A few years ago a TV advert for mineral water offered two different ways of looking at life. The woman’s idiotic but instrumental question (“How can XXX water be so good?”) met with the healthy, firm and appreciative ignorance expressed by the rather stupid but nice young man (“Well, I guess it’s a miracle!”), while that pain in the neck Cristina launched herself into a complicated and detailed explanation to which we all listened in wonder without understanding a word.
Well, I think jam is a miracle.
One of those delicious little daily miracles that take place before our very eyes and make the world a happier place.
Jam holds all the delight of childhood: it’s an easy word that children like to say. The item itself is colorful, shiny: a temptation for the fingers, to dip them in and lick them is a basic instinct. The taste is accessible, gratifying: sweet but fresh, sometimes with a tang which – contrary to popular belief – children love: you have surely seen them chew slices of lemon or pickles without batting an eyelid.

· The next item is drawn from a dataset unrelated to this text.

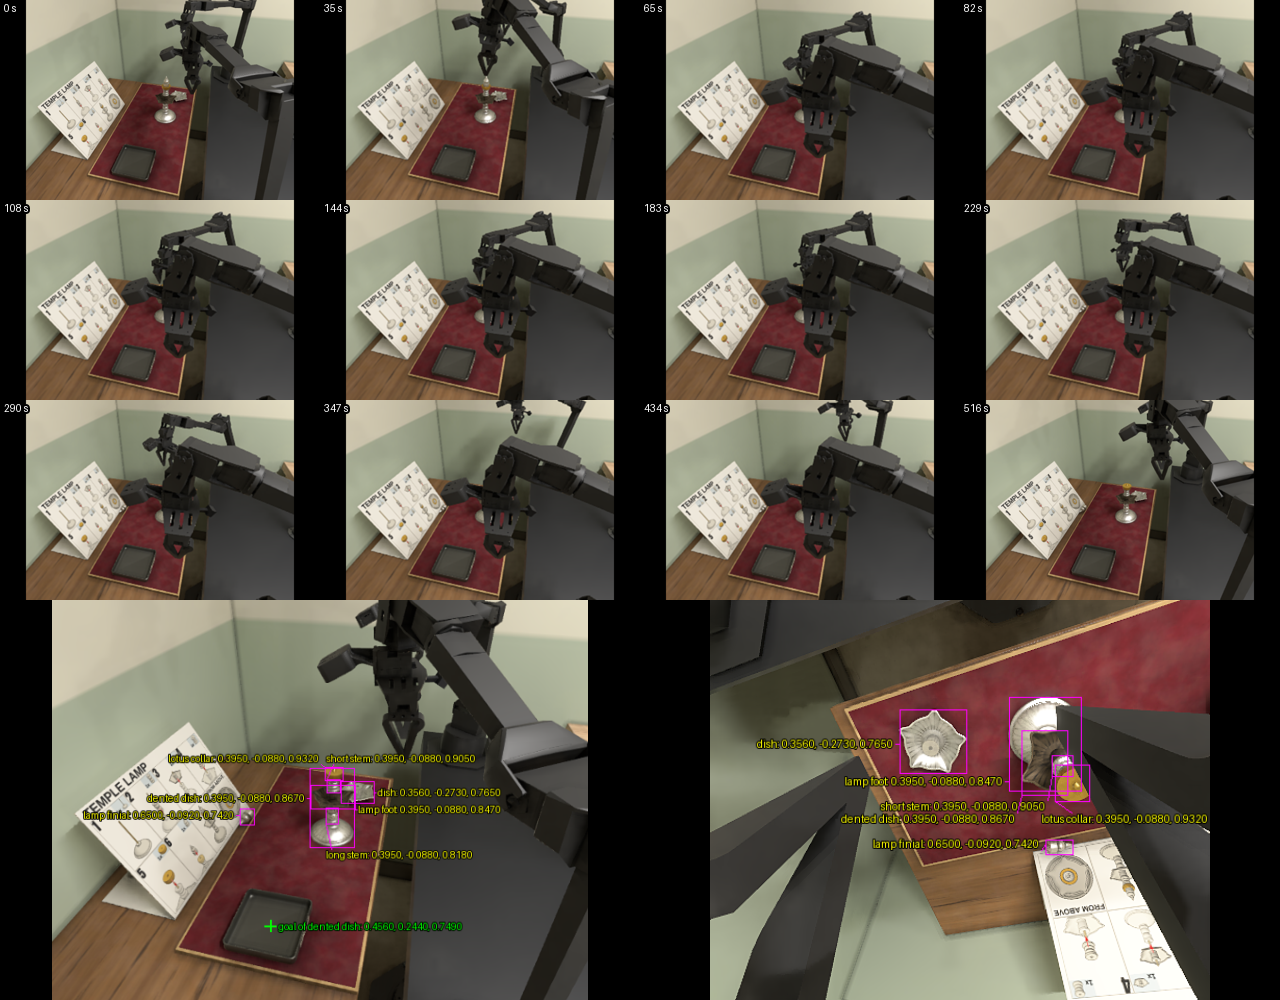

But jams can be a source of delight for adults too, starting with whoever makes them. This is a kind of zen procedure.
First a pile of fruit.
Small. Don’t overdo the quantities, we aren’t living in grandma’s days anymore; a couple of jars for each of your favorite types of fruit are more than enough: a couple more if you want to give them as gifts. Just so that it doesn’t take months to forget the huge amount of labor involved every time. Make jam five or six times during the summer, working for a couple of hours each time. That way you’ll enjoy it even more.
Wash the fruit. You’ll enjoy the cold water on your hands and the fruit will be even better. Dry it carefully, concentrate: when you have finished you’ll know every individual piece of fruit, you’ll have rejected the overripe and the underripe and found the ones with a blemish or two.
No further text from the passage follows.